2 Responses to “So What Does The Red List “Do”?”

  1. 1.   Marion Delgado Says:
    February 6th, 2010 at 11:54 pm

    By the way, Tom Philpott at grist, in his beyond excellent review of Michael Specter’s Denialism, speaks for a good many environmentalists. He explains why we do not feel well-served by the skeptic community – which has to a considerable extent decided it’s identical to the cyberlibertarian community and which tries to, frankly, sneak unscientific ideas, some of them quite harmful, on board “skepticism” as a Trojan Horse.

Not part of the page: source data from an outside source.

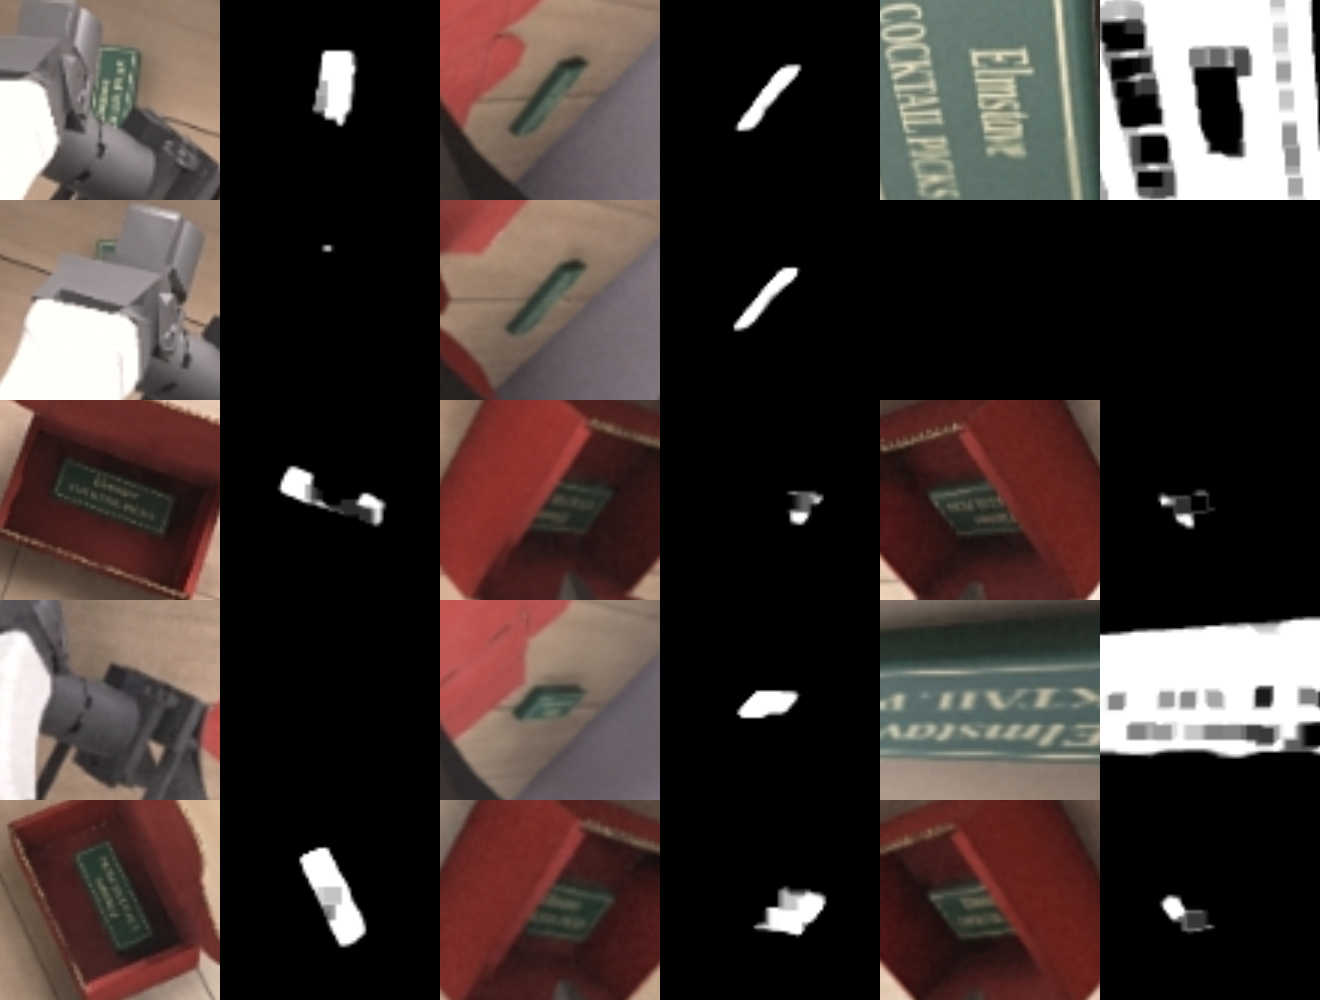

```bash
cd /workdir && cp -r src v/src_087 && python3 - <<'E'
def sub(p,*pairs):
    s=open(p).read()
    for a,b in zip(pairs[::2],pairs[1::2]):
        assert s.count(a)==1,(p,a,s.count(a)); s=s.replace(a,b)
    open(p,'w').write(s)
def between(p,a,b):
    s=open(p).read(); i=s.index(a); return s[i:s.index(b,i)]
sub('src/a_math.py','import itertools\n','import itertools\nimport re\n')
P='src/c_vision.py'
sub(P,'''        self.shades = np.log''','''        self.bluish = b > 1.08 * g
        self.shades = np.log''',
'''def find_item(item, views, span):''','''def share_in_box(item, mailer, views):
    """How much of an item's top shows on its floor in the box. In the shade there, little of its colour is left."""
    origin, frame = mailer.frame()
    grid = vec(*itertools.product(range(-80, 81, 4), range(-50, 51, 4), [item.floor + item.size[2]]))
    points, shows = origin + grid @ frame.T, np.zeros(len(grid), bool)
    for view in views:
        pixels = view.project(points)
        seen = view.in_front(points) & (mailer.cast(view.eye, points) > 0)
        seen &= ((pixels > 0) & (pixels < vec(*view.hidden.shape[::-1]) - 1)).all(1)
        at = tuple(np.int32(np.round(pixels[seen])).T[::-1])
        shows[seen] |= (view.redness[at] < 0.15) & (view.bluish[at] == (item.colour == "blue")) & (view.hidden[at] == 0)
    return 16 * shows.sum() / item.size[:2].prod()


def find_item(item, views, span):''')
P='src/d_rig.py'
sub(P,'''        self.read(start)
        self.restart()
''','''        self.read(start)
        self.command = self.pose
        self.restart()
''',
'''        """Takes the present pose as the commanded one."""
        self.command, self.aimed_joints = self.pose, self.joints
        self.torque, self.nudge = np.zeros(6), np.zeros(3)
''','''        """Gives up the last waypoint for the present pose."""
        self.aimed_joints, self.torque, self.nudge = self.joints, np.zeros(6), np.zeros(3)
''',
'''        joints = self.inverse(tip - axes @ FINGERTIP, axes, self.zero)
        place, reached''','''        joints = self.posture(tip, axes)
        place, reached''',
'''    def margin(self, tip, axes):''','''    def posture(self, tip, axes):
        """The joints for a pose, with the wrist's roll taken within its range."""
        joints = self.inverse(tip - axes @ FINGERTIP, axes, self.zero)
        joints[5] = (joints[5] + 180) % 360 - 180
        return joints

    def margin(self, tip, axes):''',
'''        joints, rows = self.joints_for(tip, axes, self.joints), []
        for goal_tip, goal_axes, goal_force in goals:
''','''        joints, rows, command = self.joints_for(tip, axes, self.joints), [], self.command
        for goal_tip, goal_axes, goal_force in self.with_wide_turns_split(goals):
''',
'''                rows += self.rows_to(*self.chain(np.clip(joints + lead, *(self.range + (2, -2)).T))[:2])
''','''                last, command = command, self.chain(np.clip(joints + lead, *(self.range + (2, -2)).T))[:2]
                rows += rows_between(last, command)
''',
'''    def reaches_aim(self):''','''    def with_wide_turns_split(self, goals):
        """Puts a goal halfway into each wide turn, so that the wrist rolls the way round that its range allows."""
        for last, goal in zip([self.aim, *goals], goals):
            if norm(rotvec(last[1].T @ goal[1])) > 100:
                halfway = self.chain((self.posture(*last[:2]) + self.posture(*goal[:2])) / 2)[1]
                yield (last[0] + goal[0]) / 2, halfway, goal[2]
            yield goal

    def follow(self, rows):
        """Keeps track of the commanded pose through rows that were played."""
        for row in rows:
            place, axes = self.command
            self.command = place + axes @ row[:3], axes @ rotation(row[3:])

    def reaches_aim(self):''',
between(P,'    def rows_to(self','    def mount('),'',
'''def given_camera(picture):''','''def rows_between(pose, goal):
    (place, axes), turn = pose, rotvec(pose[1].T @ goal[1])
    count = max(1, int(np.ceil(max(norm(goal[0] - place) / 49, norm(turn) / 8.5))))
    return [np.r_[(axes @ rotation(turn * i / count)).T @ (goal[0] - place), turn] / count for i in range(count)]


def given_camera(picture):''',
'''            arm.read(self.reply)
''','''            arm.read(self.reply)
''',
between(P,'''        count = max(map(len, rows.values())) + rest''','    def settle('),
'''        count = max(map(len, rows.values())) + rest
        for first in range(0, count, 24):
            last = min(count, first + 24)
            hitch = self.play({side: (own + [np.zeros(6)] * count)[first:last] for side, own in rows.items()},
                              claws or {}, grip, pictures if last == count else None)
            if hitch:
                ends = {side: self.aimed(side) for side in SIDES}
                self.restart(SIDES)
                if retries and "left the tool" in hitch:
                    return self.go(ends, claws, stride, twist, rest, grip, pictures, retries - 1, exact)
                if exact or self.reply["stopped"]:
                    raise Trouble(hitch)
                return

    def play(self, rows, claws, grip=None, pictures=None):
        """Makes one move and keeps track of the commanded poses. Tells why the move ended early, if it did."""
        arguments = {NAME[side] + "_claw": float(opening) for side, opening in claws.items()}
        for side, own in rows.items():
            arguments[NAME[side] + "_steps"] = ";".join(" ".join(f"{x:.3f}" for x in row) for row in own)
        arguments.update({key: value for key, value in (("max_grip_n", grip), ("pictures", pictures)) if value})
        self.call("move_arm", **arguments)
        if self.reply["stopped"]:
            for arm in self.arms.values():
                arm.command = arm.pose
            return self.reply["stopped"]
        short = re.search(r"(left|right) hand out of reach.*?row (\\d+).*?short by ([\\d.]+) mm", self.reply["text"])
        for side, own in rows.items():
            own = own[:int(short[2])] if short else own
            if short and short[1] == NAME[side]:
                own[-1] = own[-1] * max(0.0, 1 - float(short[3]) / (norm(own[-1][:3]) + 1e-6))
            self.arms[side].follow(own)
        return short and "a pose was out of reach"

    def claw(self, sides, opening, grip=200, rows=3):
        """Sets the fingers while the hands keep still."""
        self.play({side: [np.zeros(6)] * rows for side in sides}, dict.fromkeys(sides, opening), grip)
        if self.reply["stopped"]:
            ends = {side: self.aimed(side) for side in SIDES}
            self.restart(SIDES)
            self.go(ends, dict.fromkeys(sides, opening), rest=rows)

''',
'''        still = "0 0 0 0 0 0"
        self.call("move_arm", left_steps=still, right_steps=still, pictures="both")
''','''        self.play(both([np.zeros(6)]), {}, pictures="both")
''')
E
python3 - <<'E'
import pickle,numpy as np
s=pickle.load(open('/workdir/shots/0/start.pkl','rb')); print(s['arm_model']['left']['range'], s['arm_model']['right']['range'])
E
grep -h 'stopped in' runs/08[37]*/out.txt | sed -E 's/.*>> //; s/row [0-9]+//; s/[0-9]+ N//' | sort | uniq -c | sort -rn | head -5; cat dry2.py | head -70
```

    http://www.grist.org/article/2009-10-31-michael-specter-denialism-organic-GMO/

    Don’t be fooled by the URL, because the review runs through the entire book and points out all the unreasonable positions masquerading as representing science. Specter is a poster boy for people who simply want a break where they “smash” environmentalism and push their own free market ideology and see their alleged role of defending science as a handy club, instead of a goal in and of itself.

    The only thing I would add is that it should confound the libertarian partisans that communist Cuba is one of the biggest boosters of pulling out the stops on artificial life, genetic engineering, cloning, GMOs, etc. both in research and application. The equation of the precautionary principle with unscientific socialism is simply a canard.

  2. 2.   Marion Delgado Says:
    February 6th, 2010 at 11:57 pm

    The reason I think the above is germane is that there’s nothing precisely in the Red List that tells you you should not let species go extinct, or that you should. It’s not normative, and science is not generally, though scientists can take normative value out of science.